Lawsuit Trying To Seize Satoshi's Bitcoin Hit a Major Wall

An audacious New York lawsuit seeking legal title to roughly 3.8 million dormant $BTC, including coins widely attributed to Bitcoin's pseudonymous creator Satoshi Nakamoto, is facing mounting

AnonymousCryptoCompass newsroom
June 22, 2026
3 min read
NEWS
Lawsuit Trying To Seize Satoshi's Bitcoin Hit a Major Wall
CryptoCompass editorial visual for bitcoin coverage.

An audacious New York lawsuit seeking legal title to roughly 3.8 million dormant $BTC, including coins widely attributed to Bitcoin's pseudonymous creator Satoshi Nakamoto, is facing mounting legal and on-chain resistance that has significantly complicated the plaintiffs' strategy.

The case, filed under the pseudonym "Noah Doe" alongside two anonymous Wyoming LLCs named ABC Company and XYZ Company, seeks a declaratory judgment granting ownership of 39,069 dormant Bitcoin addresses collectively holding approximately 3.8 million BTC. The plaintiffs' legal theory rests on New York Personal Property Law Article 7-B, a lost-and-found statute designed for tangible physical objects, arguing that dormant wallets qualify as abandoned property. To keep filing costs low, the plaintiffs assigned each address a nominal value of under $10, despite analysts placing the collective market value at roughly $293 billion.

The plan was to secure a quiet default judgment worth hundreds of billions of dollars.
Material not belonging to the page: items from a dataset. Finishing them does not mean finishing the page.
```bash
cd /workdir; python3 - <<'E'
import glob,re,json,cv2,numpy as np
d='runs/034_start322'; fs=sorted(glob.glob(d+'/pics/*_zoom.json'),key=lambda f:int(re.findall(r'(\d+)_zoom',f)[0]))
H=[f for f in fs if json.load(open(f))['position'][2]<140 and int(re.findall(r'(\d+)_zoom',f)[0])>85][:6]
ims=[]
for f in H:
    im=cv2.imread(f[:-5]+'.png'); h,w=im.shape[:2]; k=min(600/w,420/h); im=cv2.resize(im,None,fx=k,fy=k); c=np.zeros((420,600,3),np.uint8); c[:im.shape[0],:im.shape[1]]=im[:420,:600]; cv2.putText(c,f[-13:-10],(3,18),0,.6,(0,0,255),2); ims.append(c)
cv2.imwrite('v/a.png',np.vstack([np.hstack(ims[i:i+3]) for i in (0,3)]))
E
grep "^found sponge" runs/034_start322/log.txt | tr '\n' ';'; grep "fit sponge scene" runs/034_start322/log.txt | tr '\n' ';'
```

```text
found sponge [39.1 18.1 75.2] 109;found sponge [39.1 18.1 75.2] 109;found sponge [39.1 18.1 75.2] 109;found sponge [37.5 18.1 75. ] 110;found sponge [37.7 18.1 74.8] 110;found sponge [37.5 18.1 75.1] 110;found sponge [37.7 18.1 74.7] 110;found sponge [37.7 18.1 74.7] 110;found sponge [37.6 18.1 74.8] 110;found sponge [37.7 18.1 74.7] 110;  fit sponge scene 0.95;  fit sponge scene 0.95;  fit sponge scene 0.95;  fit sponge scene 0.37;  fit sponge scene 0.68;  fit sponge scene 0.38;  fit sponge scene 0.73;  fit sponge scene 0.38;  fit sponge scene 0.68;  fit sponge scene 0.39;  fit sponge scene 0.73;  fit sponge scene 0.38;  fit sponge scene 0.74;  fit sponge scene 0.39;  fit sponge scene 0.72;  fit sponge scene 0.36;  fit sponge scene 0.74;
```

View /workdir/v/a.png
It has not gone quietly.

On-Chain Evidence Undermines the "Lost" Argument

Since the case was filed, the blockchain itself has begun working against the plaintiffs. 52 of the specifically named addresses have transferred roughly 34,335 BTC, worth approximately $2.48 billion at current prices. Alex Thorn, head of firmwide research at Galaxy Digital, reported that 29 of those addresses moved funds after being formally served in the case. Coins that move are difficult to classify as abandoned, and that on-chain activity is now a central problem for the plaintiffs' core legal argument.

The address list also includes wallets carrying the Patoshi nonce pattern, an on-chain fingerprint widely associated with Satoshi Nakamoto's early mining activity. According to Galaxy Digital's analysis, roughly 21,923 Patoshi-pattern addresses hold approximately 1.096 million BTC. Satoshi-linked coins have been closely studied by researchers and forensic analysts for years, making an abandonment argument particularly difficult to sustain.
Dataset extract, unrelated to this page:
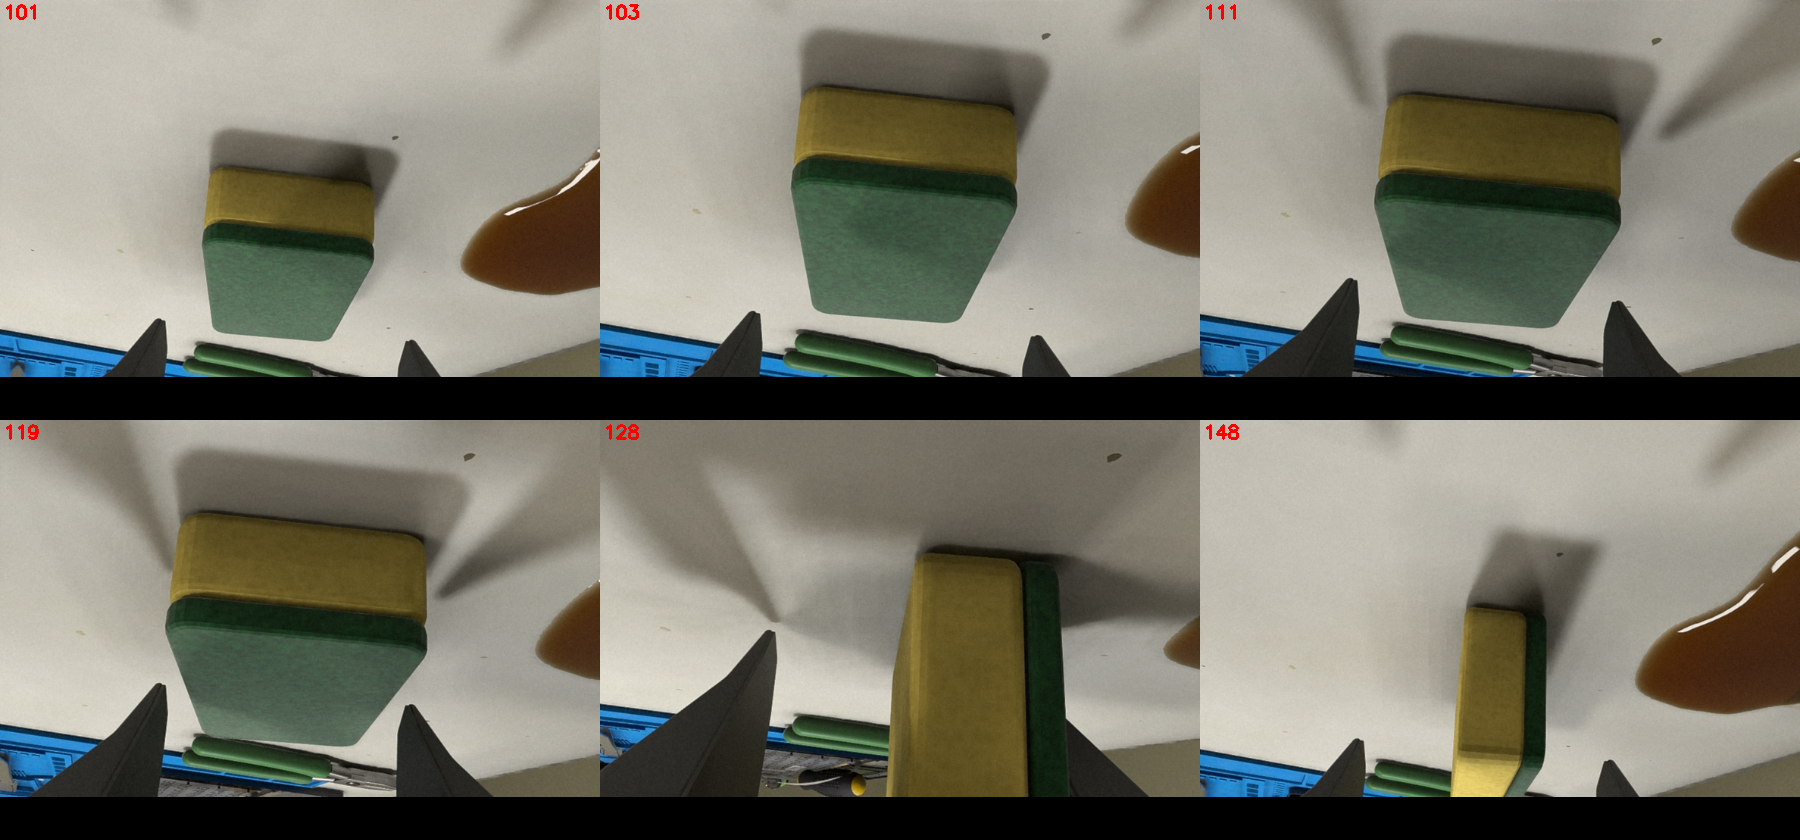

The case was on course to produce an uncontested default judgment until pro-Bitcoin attorney Ian Cohen stepped in. Cohen filed an amicus curiae brief arguing that Article 7-B was written for tangible physical objects, not entries on a globally distributed blockchain, and that dormancy is not the same as legal abandonment. His brief also challenged the adequacy of the plaintiffs' on-chain notification method and raised jurisdictional questions, noting that BTC has no cognizable legal address in New York.

The court responded. On June 5, 2026, Justice Kathy King issued an order staying further proceedings, including any efforts to obtain default judgments, until July 14, 2026. Without that intervention, the case risked proceeding to a default ruling with no adversarial opposition, given that the 39,069 defendant wallet addresses were unlikely to appear in court.

On June 18, plaintiffs' attorney David Lin filed a motion to vacate or narrow the stay, arguing a non-party amicus should not have the power to halt proceedings and that the statutory deadline for defendants to respond should be allowed to expire. Cohen filed a rebuttal the following day, and a hearing on his amicus application is set for July 14 at 10:30 a.m. at 60 Centre Street, New York. The court has not yet ruled on the motion to lift the stay.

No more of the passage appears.